Obama rejeita redução de impostos para ricos

O presidente dos Estados Unidos, Barack Obama, faz discurso em Cleveland  (AFP/Getty)
Image caption Obama afirma que economia americana está 'crescendo novamente'

O presidente dos Estados Unidos, Barack Obama, voltou a rejeitar nesta quarta-feira a manutenção da redução de impostos para "milionários e bilionários", em vigor durante o governo de George W. Bush.

"Isso não é para punir os que estão melhores. Que Deus os abençoe. É porque nós não podemos sustentar o preço de US$ 700 bilhões (cerca de R$ 1,21 trilhão)", disse o presidente, em um discurso em Cleveland, no Estado de Ohio.

Os republicanos querem renovar a redução de impostos para quem ganha mais de US$ 250 mil (cerca de R$ 432 mil) por ano, que expira no próximo ano. Apesar de ser contra a medida, Obama é favorável à redução de impostos para quem ganha abaixo dessa faixa de renda.

O discurso foi a segunda manifestação sobre a economia feita pelo presidente nesta semana, à medida que se aproximam as eleições legislativas de 2 de novembro, quando os democratas correm o risco de perder a maioria no Congresso.

A lenta recuperação da economia americana e a alta taxa de desemprego, atualmente em 9,6%, estão entre as principais preocupações dos eleitores.

Campanha

Em seu pronunciamento, Obama detalhou uma proposta de redução de impostos para empresas que investirem em máquinas e equipamentos.

Na segunda-feira, feriado do Dia do Trabalho nos Estados Unidos, Obama já havia anunciado um plano de investir US$ 50 bilhões (cerca de R$ 86 bilhões) em projetos de infraestrutura.

Ambas as propostas dependem de aprovação do Congresso, o que a própria Casa Branca admite que pode não ser fácil às vésperas das eleições.

O feriado do Dia do Trabalho marca tradicionalmente o início da campanha eleitoral nos Estados Unidos, e o discurso desta quarta-feira foi pontuado de críticas às políticas republicanas.

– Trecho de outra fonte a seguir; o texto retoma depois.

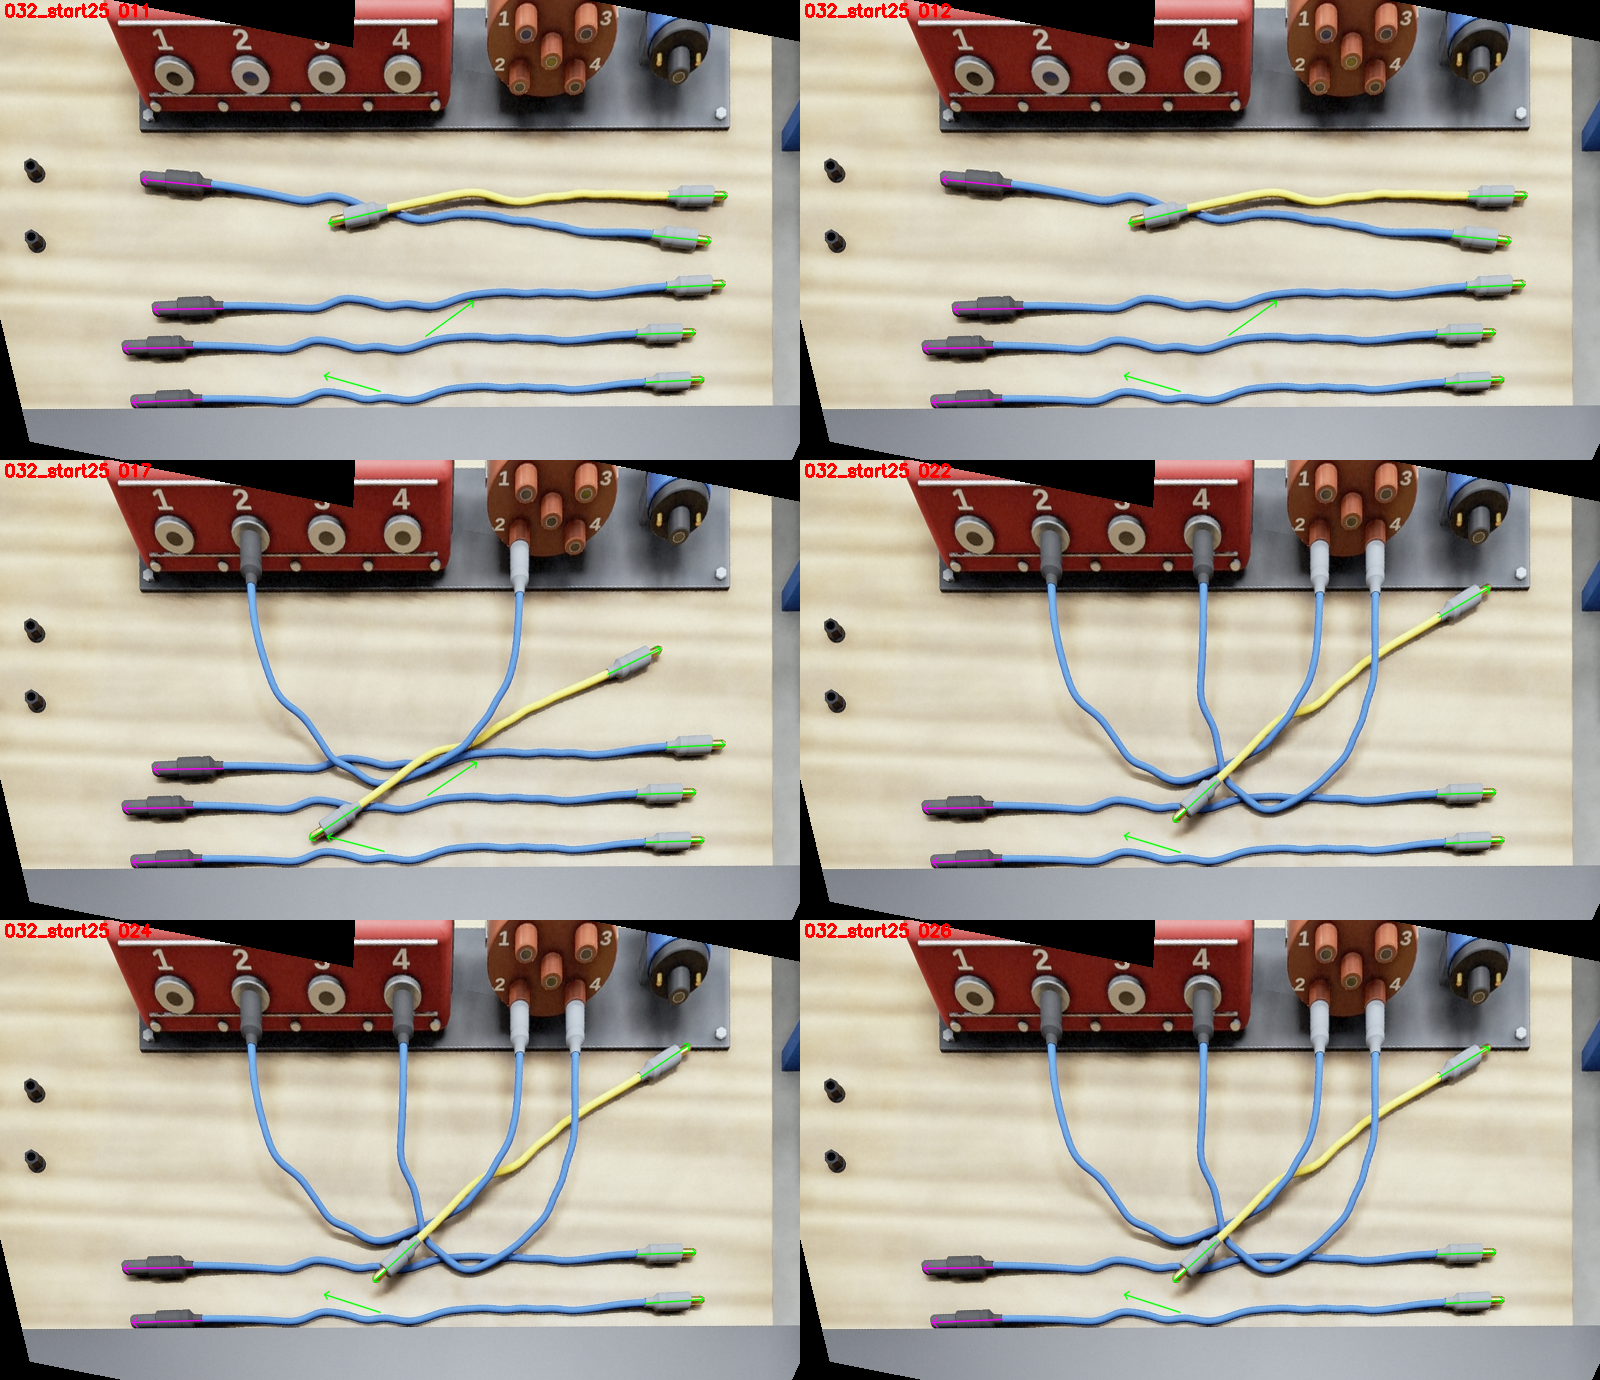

"Eu reconheço que a maioria dos republicanos no Congresso disse não para quase todas as políticas que eu propus desde que assumi a Presidência", disse o presidente

"Eles devem pensar que isso vai levá-los aonde precisam chegar em novembro, mas não vai levar nosso país aonde precisa chegar no longo prazo", afirmou.

Ritmo lento

O presidente disse que a economia americana "está crescendo novamente", mas admitiu que o ritmo ainda é lento.

"Os mercados financeiros se estabilizaram. O setor privado criou empregos pelos últimos oito meses consecutivos. E há cerca de 3 milhões de americanos que estão trabalhando hoje por causa do plano econômico que estabelecemos", afirmou.

"Mas a verdade é que o progresso tem sido dolorosamente lento", disse.

Obama também reconheceu a frustração dos americanos com a situação econômica do país.

"As pessoas estão frustradas e irritadas e ansiosas em relação ao futuro", afirmou.

"Eu entendo isso. Eu também entendo que em uma campanha política, o mais fácil para o outro lado é usar esse medo e essa irritação até o dia da eleição", disse.